Member Focus: Frank Cowperwood

This week, we’re pleased to introduce you to @FrankCowperwood, a man who has become, over the last year or two, a standby in the Streetwear WAYWT, in addition to sharing his wisdom throughout the rest of Styleforum. He’s known for his fine taste in shoes, his embrace of color, and his individual style. Here, he shares what brought him to Styleforum – and where he thinks he’ll be in the future.


There’s no good reason to be awake. The sky is Phillip Guston’s colors, livid. The wind is blowing down out of the mountains. The jays are fractious, worrying the dusty cotoneaster in the garden court. Their shrieks punctuate the slow music of the traffic. How did we get here?

Well, for me, it started with Alden. Search for anything Alden, and you’ll as likely as not end up on Styleforum. I did. I wanted to know what color shoe polish to use, and for that matter what was the color of these shoes I’d bought anyway? Whiskey? Cigar? There are answers to these questions, of course.

I appreciated the photos people were posting, too, and so I figured I’d be a good citizen and post some of my own. And once I was on SF, I started having a look around. WAYWT was too advanced for me, but I found an affiliate vendor whose clothes I liked and dove in there. After a bit, I realized that I liked seeing people’s photos of full fits, and decided that, to be a good citizen, I’d contribute some of my own. A little easier said than done.

I upgraded my camera, found a place to put it and came to terms with the self portrait as a traditional exercise of art, only recently debased by banal selfies and their haphazard funhouse angles.


From there I’ve wandered into other affiliate vendors’ threads and found interesting stuff. And I worked up the courage to post in the WAYWT threads. There are, I think, various dynamics at play in the thumbs farmed in these threads, and really the worst that happens is that, if you’re polite, you realize that perhaps the outfit you shared wasn’t so interesting really. Don’t worry, you’ll live without the affirmation.

I’ll be the first to admit that I can wander around a little bit in my style. Sometimes the trousers are slimmer, and sometimes they’re wider. There’s been more denim recently. And a lot of popovers – though I’m not sure that’s obvious. Many of my fits gravitate toward some intersection of workwear and dadcore, I think, with a more-than-lingering fondness for patchwork and loafers that goes back to my younger days. Throw some wannabe cowboy and dirtbag in there too. And then there’s what seems to be a growing tendency to Google things I like and find out that they are big in Japan. That may be walnut-overdyed denim, or boots with triple leather soles and two kinds of leather.


Oh, and back to my my shoes. They are often the wrong color, or too many of them are anyway. I did just finally acquire a pair in black.
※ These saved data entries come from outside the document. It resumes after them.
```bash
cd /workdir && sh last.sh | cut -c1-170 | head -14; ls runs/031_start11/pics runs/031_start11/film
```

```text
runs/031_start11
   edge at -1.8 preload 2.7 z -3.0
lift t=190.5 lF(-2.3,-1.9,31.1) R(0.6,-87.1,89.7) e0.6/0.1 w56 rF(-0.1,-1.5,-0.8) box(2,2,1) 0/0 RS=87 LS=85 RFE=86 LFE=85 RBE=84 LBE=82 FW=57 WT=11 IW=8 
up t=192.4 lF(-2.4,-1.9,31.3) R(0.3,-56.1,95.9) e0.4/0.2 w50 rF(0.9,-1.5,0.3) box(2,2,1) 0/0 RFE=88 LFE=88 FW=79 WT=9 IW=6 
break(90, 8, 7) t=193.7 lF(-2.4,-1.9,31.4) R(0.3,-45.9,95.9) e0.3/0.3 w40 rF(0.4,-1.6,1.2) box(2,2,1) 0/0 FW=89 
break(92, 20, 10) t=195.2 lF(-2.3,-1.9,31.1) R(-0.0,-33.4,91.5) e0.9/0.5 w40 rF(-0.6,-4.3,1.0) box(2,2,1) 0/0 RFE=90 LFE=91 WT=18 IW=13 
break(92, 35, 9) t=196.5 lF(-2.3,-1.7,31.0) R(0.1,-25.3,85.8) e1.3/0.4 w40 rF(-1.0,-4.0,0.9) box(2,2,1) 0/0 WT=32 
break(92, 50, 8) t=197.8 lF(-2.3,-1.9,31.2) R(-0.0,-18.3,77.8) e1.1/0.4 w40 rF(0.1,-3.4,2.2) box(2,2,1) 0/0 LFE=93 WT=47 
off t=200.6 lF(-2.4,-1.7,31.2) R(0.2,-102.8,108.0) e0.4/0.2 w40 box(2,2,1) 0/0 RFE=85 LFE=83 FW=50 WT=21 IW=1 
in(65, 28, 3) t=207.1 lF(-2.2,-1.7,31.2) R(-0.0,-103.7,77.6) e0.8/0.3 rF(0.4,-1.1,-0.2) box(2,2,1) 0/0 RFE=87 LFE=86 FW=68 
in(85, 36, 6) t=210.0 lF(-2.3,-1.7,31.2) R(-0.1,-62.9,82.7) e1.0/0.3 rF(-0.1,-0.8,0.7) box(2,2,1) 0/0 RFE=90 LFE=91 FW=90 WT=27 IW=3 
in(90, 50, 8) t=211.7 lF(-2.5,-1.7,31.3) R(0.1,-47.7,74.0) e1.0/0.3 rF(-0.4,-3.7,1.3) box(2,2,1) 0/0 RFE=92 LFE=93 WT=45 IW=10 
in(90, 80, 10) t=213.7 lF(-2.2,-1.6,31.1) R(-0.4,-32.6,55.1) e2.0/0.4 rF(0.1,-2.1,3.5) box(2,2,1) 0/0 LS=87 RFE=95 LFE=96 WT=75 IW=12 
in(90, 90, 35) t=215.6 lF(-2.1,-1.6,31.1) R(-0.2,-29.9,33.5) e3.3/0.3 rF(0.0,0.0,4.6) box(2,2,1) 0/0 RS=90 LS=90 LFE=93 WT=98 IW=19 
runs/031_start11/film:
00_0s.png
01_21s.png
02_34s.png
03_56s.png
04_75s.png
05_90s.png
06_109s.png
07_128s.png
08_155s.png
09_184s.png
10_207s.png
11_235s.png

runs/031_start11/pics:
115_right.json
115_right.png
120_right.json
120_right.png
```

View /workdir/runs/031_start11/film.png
Living where there are seasons (albeit including one that can best be described as ‘generally grey,’ in a way that’s reminiscent of Dickens’ description of London at the open of Bleak House, but without the mud so much because of paving) means I get to wear long coats and shearling collars and alpaca lining (these are warm!) and boots and sweaters and leather jackets, but also linen and indigo-dyed tees and, maybe a bit more now, washed denim. I’ll skip the shorts, and for some reason I never end up with sneakers.


I have a vision of my style reaching a point of elegant deshabille, though good old American acquisitiveness has made this hard to realize. That’s my fault, of course. Not the clothing’s. Don’t blame the clothing. I’m getting there with a few things, but looking back through my SF photos I also realize I own, ahem, a few garments I haven’t worn in a while.


So now you know how we got here. And maybe a little about where it all may be going. But don’t put too much down on the black, you play it and the red comes up. In the end, you may just find me rolling off a freight and down an embankment in sight of the Panamints, dusty and ecstatic, the undyed leather on my jacket and boots gone orange and red like the sun behind me reflecting on the peaks. In silence, but not by the sea. And on the other side, it won’t be the heat that gets me. It will be the humidity.

4 thoughts on “Member Focus: Frank Cowperwood

  1. Great article. You always have a really great way of putting things together in a very cohesive way. Thanks for the insight in this article.

    • Thanks Gerry! I think maybe I should have had my copy editor go over it… I will NOT have it fact checked though.